SHOCKWAVE C2 CORONARY INTRAVASCULAR LITHOTRIPSY (IVL) SYSTEM
Report
- Report Number
- 3015053858-2023-00050
- Event Type
- Death
- Date Received
- August 28, 2023
- Date of Event
- August 11, 2023
- Report Date
- August 18, 2023
- Manufacturer
- SHOCKWAVE MEDICAL, INC.
- Product Code
- QMG
- UDI-DI
- 00195451000102
- PMA / PMN Number
- P200039
- Adverse Event
- Yes
- Report Source
- Manufacturer report
- Reporter Location
- FL, US
- Reporter Occupation
- PHYSICIAN
- Health Professional
- Yes
Narratives
PER FDA'S REQUEST, SHOCKWAVE MEDICAL, INC. HAS CORRECTED THE PRODUCT CODE FROM OMG TO QMG.

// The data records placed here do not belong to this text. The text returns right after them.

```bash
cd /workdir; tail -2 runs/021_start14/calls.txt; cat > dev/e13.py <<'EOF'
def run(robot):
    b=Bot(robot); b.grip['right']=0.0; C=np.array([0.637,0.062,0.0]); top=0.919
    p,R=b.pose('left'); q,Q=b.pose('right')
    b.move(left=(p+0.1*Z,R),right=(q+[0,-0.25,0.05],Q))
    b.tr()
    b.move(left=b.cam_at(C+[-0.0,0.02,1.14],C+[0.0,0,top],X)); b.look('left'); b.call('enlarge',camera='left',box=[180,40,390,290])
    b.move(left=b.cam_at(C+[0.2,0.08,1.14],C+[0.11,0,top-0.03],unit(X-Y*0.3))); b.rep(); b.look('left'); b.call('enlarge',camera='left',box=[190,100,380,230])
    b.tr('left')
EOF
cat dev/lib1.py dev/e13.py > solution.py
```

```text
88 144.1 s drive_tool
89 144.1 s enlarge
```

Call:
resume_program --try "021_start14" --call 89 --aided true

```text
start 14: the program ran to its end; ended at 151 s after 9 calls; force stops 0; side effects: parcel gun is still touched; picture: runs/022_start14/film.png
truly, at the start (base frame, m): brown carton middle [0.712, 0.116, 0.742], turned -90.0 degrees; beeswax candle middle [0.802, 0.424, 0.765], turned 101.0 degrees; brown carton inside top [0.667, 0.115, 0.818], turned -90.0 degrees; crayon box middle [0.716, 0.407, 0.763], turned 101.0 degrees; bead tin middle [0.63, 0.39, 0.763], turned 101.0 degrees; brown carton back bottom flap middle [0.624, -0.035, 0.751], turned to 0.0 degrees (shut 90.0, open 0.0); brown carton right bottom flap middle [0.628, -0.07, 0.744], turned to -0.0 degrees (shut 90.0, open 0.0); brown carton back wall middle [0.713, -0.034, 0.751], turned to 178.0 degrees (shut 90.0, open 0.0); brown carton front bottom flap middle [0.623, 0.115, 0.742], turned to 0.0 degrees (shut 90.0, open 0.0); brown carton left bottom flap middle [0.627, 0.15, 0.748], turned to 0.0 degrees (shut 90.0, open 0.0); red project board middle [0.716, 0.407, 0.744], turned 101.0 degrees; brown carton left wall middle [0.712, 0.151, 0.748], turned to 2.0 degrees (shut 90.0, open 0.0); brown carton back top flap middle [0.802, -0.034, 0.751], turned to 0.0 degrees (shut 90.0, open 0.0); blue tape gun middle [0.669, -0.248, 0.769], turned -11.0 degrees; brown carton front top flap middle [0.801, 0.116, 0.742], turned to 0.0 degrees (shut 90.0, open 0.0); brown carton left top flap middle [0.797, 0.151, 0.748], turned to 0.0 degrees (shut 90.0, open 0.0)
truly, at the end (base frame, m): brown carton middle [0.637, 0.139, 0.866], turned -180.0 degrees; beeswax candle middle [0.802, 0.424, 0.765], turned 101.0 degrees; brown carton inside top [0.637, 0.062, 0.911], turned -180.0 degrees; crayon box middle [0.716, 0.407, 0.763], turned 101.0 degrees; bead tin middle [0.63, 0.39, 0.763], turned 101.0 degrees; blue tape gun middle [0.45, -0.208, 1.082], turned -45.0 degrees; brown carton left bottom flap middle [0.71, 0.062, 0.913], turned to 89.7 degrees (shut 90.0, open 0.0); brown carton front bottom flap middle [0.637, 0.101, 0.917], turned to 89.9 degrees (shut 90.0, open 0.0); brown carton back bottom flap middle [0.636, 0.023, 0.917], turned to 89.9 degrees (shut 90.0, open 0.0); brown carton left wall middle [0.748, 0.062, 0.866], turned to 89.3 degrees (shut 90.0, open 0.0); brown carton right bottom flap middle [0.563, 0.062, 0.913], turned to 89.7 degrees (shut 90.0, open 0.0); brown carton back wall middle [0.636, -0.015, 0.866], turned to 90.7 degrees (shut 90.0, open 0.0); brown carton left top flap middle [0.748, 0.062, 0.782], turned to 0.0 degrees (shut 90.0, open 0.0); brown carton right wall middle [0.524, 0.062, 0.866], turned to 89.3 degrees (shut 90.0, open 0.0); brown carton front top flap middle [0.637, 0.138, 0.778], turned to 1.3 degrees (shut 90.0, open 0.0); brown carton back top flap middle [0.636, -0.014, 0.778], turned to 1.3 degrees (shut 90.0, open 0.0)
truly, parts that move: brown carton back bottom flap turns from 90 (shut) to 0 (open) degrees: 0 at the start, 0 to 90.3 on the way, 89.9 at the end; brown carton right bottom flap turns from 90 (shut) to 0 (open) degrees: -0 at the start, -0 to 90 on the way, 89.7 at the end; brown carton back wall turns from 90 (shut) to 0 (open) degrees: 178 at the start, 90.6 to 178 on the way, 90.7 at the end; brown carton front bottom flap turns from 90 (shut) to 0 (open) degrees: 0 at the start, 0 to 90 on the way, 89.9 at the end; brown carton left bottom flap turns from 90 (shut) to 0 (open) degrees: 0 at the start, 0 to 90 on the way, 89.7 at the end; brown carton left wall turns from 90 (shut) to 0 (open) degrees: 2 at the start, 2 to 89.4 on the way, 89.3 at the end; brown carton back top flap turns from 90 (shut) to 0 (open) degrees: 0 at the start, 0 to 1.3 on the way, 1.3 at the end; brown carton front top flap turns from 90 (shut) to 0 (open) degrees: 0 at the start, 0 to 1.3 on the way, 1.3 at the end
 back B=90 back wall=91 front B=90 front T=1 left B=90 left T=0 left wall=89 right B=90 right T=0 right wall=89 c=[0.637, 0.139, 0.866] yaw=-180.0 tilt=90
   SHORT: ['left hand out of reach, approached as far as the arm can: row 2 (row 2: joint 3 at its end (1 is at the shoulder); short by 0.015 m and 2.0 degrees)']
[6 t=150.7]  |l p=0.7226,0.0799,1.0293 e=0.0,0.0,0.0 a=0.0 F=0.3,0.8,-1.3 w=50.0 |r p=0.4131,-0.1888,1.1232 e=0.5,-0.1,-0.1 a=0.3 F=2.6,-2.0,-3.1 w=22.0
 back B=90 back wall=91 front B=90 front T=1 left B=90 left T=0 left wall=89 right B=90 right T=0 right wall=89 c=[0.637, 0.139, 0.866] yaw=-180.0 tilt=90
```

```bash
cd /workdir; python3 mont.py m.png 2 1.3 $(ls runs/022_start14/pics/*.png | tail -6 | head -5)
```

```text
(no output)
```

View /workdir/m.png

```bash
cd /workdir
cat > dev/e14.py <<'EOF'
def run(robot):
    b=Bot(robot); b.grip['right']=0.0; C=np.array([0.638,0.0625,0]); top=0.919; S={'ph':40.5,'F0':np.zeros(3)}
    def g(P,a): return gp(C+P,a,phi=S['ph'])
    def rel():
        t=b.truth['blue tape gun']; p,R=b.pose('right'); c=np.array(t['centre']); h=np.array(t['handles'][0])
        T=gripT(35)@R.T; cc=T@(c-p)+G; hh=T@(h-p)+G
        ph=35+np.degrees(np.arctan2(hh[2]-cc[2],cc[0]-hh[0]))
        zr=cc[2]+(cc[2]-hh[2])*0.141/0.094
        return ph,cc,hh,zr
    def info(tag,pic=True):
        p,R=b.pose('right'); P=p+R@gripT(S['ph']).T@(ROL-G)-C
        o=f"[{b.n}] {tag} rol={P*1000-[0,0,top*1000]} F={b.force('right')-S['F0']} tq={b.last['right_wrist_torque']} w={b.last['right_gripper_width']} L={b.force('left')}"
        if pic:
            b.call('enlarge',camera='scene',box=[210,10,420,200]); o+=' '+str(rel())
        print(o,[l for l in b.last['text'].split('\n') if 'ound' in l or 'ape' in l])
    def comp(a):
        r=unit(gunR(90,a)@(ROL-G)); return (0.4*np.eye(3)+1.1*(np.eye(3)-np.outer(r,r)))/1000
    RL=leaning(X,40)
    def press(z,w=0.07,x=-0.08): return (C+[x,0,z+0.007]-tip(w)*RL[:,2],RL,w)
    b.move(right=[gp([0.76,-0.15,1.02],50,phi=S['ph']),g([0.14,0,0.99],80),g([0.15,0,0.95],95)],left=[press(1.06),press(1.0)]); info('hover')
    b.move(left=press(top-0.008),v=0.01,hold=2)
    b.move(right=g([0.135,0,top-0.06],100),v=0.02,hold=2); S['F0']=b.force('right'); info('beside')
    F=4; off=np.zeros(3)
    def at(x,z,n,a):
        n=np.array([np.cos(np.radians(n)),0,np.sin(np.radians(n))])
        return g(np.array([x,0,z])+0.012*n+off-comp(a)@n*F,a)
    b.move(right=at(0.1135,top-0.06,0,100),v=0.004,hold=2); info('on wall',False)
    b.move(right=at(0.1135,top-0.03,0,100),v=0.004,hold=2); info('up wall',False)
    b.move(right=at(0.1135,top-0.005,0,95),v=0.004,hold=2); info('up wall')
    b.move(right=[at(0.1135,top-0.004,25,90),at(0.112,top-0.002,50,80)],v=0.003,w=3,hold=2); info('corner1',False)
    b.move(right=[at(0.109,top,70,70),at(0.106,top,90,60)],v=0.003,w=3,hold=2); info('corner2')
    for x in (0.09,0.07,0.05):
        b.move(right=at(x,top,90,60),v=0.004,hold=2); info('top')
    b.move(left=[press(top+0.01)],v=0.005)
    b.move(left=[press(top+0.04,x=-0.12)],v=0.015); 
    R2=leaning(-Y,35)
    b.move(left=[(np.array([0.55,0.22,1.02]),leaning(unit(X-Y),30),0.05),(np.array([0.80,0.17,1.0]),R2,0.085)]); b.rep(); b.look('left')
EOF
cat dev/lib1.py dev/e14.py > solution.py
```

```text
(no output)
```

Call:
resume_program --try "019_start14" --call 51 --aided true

THE DEVICE REFERENCED IN THIS REPORT WAS NOT RETURNED TO SHOCKWAVE MEDICAL, INC. THEREFORE, NO INVESTIGATION CAN BE PERFORMED. BASED ON THE COMPLAINT DESCRIPTION, THE PATIENT EXPERIENCED LOST CONDUCTION FROM A LEFT BUNDLE BRANCH BLOCK (LBBB) DURING THE IVL TREATMENT. A TEMPORARY PACEMAKER WAS INSERTED HOWEVER, THE PATIENT EXPIRED SEVERAL DAYS LATER. A REVIEW OF THE LOT HISTORY RECORD (LHR) AND TEST DOCUMENTATION DID NOT SHOW ANY ISSUES WITH THE MANUFACTURING OF THE DEVICE. THE DEVICE PASSED ALL SHOCKWAVE MEDICAL, INC. CRITERIA PRIOR TO BEING RELEASED FOR DISTRIBUTION. SHOCKWAVE MEDICAL, INC. HAS CONTROLS IN PLACE TO ENSURE DEVICES ARE BUILT TO APPROVED PROCEDURES AND MEET LOT RELEASE ACCEPTANCE CRITERIA PRIOR TO BEING DISTRIBUTED.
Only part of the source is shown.